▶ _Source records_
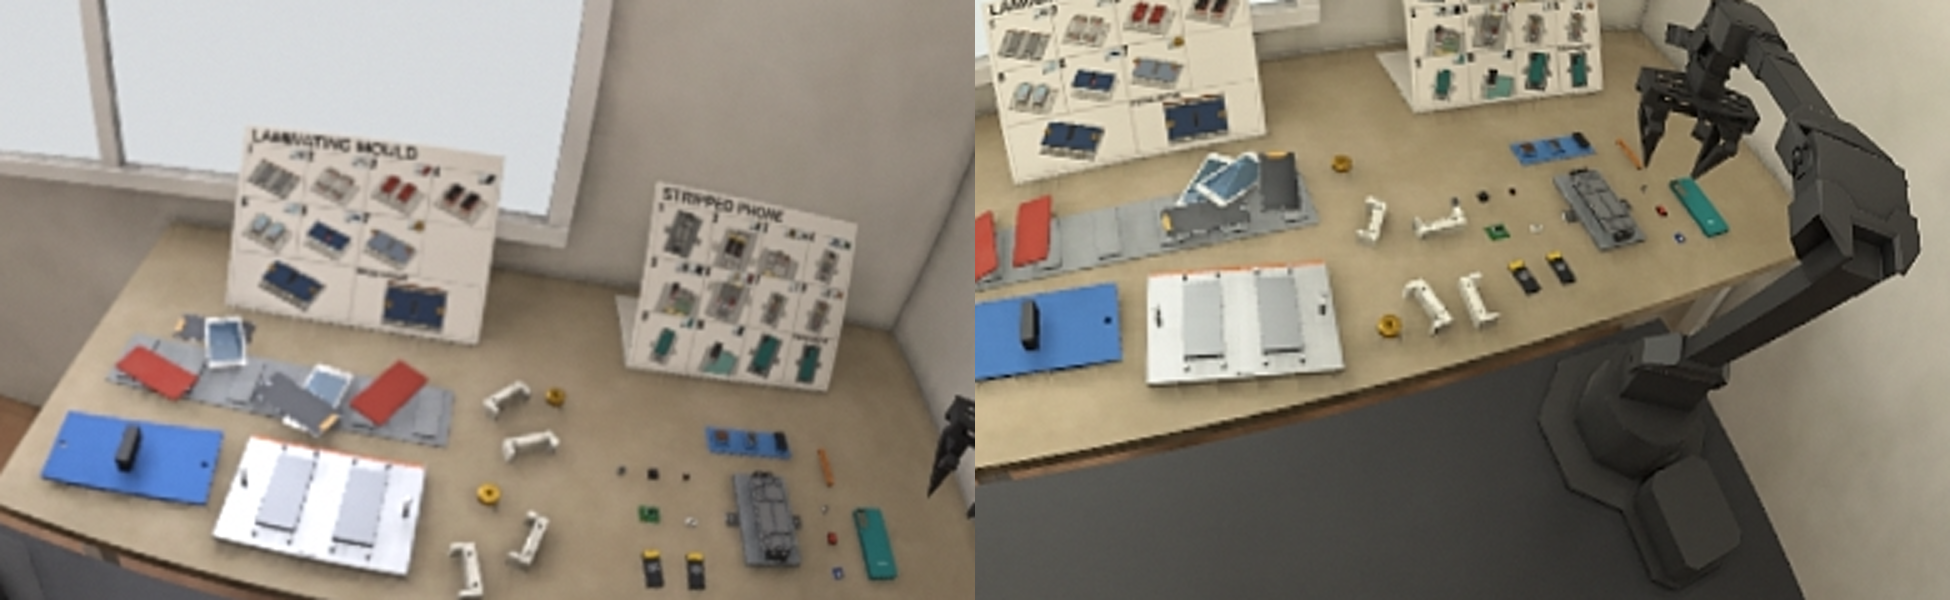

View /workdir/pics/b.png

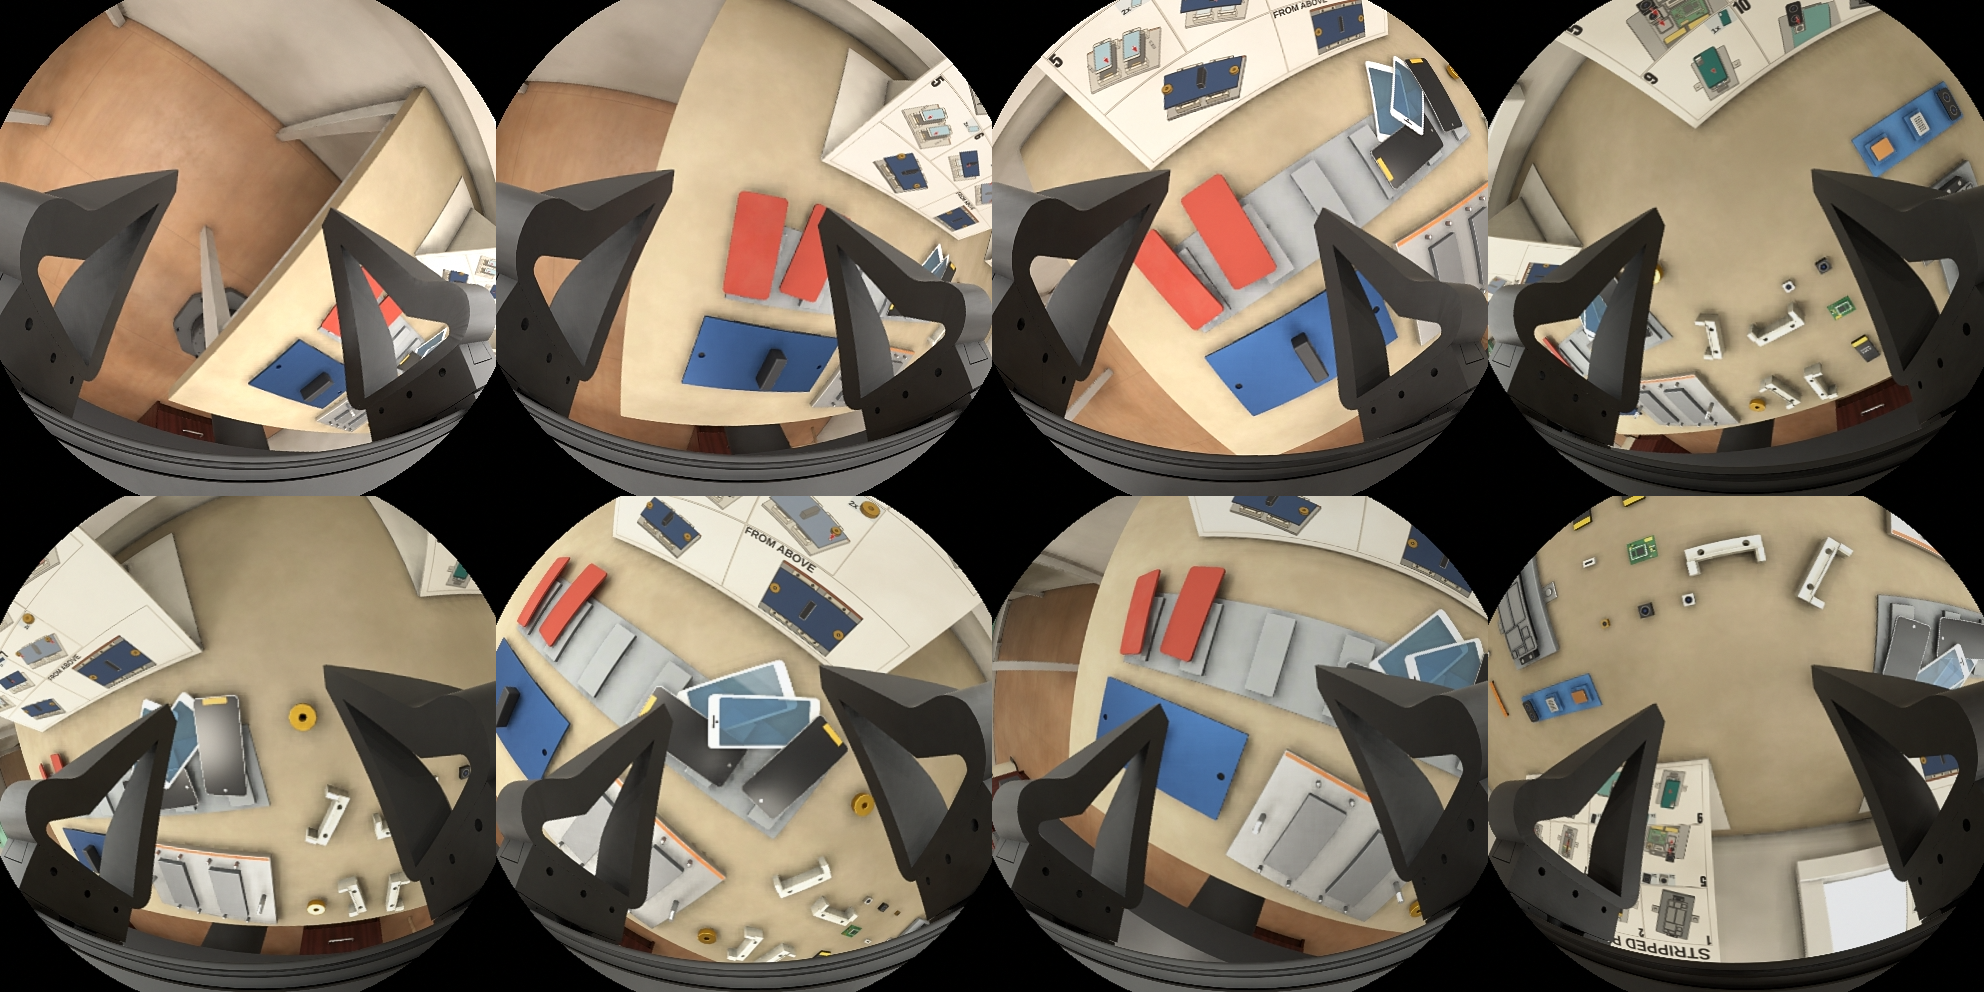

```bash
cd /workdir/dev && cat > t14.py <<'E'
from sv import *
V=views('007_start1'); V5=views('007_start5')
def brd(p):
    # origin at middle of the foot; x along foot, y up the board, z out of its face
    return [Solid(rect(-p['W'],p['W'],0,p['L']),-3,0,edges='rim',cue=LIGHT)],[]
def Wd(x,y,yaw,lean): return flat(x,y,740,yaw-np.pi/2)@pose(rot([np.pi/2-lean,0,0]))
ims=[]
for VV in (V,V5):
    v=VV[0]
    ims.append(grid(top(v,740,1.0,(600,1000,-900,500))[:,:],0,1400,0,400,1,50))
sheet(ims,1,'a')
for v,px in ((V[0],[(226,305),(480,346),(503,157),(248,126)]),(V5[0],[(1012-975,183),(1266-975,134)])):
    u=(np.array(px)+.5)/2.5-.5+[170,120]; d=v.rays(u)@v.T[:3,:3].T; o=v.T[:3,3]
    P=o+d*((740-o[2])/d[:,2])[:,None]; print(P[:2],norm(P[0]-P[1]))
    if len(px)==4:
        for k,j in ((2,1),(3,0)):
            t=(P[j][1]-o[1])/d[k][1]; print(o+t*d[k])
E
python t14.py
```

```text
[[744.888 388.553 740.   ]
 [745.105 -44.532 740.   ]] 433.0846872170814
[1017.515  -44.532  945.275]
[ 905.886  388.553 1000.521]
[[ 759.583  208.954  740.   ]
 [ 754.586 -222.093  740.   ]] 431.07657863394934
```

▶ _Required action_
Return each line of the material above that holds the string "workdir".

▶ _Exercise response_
View /workdir/pics/b.png
cd /workdir/dev && cat > t14.py <<'E'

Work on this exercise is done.